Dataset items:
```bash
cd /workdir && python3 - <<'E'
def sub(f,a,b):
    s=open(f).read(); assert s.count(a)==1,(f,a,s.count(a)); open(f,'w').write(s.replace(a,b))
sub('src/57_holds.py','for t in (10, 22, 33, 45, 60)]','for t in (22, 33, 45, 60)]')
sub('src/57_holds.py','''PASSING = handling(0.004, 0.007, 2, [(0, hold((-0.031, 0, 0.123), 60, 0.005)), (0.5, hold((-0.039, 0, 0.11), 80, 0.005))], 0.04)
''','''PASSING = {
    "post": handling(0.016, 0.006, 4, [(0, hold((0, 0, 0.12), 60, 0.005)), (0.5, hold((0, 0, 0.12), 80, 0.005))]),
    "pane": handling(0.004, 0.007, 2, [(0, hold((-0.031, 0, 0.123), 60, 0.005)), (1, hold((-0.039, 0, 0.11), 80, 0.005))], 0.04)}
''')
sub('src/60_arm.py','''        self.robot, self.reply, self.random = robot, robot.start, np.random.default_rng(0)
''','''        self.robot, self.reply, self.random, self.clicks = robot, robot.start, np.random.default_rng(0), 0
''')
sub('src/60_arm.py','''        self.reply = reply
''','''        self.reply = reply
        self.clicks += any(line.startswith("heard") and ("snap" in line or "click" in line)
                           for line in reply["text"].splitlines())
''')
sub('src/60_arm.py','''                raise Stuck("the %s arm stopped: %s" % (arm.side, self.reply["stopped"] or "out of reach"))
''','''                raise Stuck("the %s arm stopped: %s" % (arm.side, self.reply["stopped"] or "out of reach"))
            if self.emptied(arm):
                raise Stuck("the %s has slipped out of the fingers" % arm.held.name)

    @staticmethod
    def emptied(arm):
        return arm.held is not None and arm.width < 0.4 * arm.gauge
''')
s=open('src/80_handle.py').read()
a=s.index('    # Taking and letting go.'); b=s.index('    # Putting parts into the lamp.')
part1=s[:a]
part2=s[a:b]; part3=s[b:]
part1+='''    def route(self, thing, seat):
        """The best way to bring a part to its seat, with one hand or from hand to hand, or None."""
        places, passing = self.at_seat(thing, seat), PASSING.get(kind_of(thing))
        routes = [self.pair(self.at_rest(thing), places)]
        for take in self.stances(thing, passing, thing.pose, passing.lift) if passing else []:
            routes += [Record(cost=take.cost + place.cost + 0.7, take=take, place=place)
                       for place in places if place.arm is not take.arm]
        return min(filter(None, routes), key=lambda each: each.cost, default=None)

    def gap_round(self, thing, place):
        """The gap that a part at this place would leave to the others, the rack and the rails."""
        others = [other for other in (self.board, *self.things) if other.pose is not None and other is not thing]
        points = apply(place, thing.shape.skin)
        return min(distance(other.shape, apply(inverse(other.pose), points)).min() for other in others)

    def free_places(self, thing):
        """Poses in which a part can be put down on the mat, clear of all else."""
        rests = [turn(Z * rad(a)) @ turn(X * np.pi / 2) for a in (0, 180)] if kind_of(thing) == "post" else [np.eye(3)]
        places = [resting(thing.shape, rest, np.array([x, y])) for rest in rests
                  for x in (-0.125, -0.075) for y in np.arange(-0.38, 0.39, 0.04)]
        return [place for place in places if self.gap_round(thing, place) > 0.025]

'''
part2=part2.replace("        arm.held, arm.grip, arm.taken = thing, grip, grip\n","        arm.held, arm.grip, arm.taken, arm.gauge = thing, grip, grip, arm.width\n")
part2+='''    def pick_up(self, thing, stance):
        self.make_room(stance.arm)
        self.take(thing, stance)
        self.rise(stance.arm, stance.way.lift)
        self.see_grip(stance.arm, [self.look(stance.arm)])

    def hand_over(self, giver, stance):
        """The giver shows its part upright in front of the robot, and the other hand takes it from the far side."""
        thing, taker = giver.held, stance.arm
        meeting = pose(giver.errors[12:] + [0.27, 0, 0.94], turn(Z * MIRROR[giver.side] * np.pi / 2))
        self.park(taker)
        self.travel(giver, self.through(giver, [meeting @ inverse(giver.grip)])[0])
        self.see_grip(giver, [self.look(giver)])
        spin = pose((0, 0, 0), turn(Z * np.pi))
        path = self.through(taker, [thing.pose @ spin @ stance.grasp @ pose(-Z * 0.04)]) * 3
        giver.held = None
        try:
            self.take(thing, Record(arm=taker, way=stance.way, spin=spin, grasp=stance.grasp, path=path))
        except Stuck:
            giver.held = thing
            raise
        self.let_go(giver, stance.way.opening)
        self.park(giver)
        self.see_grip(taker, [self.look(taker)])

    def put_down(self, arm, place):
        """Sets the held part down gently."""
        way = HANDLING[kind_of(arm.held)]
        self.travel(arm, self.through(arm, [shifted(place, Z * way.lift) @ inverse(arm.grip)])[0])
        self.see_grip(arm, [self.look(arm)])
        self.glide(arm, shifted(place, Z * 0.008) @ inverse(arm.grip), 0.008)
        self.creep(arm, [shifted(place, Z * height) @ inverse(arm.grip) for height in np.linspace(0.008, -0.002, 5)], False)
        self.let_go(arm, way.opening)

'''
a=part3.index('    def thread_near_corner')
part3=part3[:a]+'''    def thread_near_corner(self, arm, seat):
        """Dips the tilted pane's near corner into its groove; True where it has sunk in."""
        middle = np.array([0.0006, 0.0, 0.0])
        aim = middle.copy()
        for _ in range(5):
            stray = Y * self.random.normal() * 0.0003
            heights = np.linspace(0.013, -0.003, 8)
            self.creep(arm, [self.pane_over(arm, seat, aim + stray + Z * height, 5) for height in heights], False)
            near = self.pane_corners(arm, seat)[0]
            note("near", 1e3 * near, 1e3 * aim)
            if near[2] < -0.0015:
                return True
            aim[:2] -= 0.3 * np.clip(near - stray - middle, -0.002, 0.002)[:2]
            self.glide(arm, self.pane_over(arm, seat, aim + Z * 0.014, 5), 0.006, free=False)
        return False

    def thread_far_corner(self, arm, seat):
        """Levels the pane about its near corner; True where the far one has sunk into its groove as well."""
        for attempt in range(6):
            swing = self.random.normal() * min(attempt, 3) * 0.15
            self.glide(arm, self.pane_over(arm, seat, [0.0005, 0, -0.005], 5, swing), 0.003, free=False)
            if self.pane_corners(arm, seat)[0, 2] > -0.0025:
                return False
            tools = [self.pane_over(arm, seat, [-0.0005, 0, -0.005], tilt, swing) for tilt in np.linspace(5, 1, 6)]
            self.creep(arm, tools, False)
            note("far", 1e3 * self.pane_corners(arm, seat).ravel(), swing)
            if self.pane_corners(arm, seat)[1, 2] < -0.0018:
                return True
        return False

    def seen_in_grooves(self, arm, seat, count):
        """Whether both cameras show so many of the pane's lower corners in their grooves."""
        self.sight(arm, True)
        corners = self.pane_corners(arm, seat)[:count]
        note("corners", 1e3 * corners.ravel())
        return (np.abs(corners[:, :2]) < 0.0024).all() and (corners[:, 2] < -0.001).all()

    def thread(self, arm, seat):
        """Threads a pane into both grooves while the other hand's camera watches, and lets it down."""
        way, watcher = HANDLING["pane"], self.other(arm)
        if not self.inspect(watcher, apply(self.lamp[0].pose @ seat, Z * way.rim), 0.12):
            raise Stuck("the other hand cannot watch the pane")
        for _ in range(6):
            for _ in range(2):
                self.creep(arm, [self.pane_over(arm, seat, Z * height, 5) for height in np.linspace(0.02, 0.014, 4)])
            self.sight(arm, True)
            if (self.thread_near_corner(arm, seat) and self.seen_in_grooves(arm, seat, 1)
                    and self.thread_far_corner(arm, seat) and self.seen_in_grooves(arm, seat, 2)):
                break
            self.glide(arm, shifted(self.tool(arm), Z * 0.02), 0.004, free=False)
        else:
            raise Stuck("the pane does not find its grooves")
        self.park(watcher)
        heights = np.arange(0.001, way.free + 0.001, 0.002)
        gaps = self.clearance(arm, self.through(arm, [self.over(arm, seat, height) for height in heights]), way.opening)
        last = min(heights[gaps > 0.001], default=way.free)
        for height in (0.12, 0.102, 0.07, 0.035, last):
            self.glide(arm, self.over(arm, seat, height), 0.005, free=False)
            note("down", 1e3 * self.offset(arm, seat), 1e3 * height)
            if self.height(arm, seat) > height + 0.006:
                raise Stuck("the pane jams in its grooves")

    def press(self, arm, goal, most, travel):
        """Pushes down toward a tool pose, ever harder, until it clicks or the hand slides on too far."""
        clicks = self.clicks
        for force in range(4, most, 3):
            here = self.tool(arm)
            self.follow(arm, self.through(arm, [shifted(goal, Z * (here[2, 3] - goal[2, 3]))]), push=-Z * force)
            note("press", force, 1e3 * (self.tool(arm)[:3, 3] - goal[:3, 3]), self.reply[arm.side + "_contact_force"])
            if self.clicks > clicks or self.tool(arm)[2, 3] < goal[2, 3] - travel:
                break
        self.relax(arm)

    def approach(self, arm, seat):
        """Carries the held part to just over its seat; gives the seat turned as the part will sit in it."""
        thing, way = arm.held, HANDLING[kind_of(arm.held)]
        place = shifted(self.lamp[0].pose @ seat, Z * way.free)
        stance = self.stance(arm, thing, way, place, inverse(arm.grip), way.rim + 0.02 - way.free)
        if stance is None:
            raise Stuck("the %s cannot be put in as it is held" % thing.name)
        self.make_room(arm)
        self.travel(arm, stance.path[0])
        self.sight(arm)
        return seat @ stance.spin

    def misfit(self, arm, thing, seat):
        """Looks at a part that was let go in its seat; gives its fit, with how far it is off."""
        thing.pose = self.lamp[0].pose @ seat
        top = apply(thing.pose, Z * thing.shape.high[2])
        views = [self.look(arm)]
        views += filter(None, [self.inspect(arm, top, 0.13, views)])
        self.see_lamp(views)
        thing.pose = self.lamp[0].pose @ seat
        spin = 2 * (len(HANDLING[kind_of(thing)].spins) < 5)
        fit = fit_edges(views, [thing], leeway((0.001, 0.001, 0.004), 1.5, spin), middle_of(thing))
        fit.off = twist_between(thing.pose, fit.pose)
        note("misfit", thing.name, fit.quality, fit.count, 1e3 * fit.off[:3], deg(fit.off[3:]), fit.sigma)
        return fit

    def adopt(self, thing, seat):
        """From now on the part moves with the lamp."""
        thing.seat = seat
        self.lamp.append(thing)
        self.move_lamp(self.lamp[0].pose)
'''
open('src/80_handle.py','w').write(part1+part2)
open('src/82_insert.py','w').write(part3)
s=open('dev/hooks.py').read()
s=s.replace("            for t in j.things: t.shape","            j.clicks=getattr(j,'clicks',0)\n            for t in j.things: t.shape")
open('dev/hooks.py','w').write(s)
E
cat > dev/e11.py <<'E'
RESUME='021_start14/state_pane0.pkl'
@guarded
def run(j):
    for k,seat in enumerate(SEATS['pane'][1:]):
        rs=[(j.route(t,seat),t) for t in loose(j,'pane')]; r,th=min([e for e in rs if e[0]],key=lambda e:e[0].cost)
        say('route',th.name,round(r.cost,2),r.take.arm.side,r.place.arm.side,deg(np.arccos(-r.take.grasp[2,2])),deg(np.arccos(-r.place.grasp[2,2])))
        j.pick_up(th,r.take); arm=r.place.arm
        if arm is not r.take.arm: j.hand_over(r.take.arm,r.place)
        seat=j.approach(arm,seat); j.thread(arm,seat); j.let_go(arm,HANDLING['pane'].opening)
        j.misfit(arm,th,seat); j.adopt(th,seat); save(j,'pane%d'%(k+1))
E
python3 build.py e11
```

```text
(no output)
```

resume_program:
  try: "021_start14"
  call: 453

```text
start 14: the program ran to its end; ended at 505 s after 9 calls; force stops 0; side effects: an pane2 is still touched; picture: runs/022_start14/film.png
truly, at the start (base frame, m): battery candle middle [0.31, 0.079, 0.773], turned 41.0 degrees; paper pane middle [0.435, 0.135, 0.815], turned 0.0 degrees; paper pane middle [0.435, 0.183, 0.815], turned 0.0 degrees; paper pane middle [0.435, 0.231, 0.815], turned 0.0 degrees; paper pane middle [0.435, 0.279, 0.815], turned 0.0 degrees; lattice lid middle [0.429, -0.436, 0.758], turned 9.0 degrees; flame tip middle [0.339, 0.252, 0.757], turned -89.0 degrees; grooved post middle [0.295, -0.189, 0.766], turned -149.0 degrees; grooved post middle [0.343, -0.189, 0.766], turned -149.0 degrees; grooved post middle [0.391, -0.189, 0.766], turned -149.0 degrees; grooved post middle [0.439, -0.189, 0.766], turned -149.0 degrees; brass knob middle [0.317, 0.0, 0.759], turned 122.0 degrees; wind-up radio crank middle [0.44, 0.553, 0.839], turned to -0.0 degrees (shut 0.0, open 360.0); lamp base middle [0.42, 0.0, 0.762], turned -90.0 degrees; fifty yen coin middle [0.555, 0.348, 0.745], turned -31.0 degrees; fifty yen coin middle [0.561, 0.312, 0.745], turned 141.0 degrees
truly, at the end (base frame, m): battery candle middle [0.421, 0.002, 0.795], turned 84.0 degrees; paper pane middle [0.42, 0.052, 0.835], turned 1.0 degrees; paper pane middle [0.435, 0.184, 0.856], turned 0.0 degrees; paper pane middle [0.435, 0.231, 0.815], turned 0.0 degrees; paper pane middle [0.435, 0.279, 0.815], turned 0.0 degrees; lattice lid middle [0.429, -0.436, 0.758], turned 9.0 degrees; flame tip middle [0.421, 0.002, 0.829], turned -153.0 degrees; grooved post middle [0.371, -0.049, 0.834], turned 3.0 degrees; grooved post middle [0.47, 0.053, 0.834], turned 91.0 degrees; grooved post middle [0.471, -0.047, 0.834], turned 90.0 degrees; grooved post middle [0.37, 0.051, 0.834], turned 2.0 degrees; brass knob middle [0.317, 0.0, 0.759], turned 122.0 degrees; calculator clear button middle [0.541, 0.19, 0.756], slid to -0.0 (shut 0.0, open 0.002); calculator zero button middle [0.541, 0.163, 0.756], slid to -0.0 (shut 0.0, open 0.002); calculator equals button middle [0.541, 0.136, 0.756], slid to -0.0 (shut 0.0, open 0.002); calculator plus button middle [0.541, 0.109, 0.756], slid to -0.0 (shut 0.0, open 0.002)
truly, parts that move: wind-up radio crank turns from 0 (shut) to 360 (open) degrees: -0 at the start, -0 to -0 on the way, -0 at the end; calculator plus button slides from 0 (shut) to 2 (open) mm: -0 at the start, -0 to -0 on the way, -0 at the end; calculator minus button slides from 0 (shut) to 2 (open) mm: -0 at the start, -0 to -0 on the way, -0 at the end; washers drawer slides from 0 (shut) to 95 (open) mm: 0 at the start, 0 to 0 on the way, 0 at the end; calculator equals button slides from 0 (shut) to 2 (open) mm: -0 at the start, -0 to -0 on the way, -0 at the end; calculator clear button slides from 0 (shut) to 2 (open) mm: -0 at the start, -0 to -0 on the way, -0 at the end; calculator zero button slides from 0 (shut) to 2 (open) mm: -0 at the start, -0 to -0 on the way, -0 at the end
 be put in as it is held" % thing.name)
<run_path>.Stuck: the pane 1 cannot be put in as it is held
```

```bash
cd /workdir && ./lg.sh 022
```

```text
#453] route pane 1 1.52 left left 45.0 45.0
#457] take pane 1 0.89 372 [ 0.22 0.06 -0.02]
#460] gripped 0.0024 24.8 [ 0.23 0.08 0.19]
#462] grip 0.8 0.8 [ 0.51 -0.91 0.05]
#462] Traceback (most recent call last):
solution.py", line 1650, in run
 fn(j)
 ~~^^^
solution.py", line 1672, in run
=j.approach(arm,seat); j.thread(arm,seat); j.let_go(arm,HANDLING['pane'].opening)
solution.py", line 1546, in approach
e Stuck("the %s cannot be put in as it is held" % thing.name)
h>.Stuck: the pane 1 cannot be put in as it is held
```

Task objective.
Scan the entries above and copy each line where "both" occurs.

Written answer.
        """Whether both cameras show so many of the pane's lower corners in their grooves."""
        """Threads a pane into both grooves while the other hand's camera watches, and lets it down."""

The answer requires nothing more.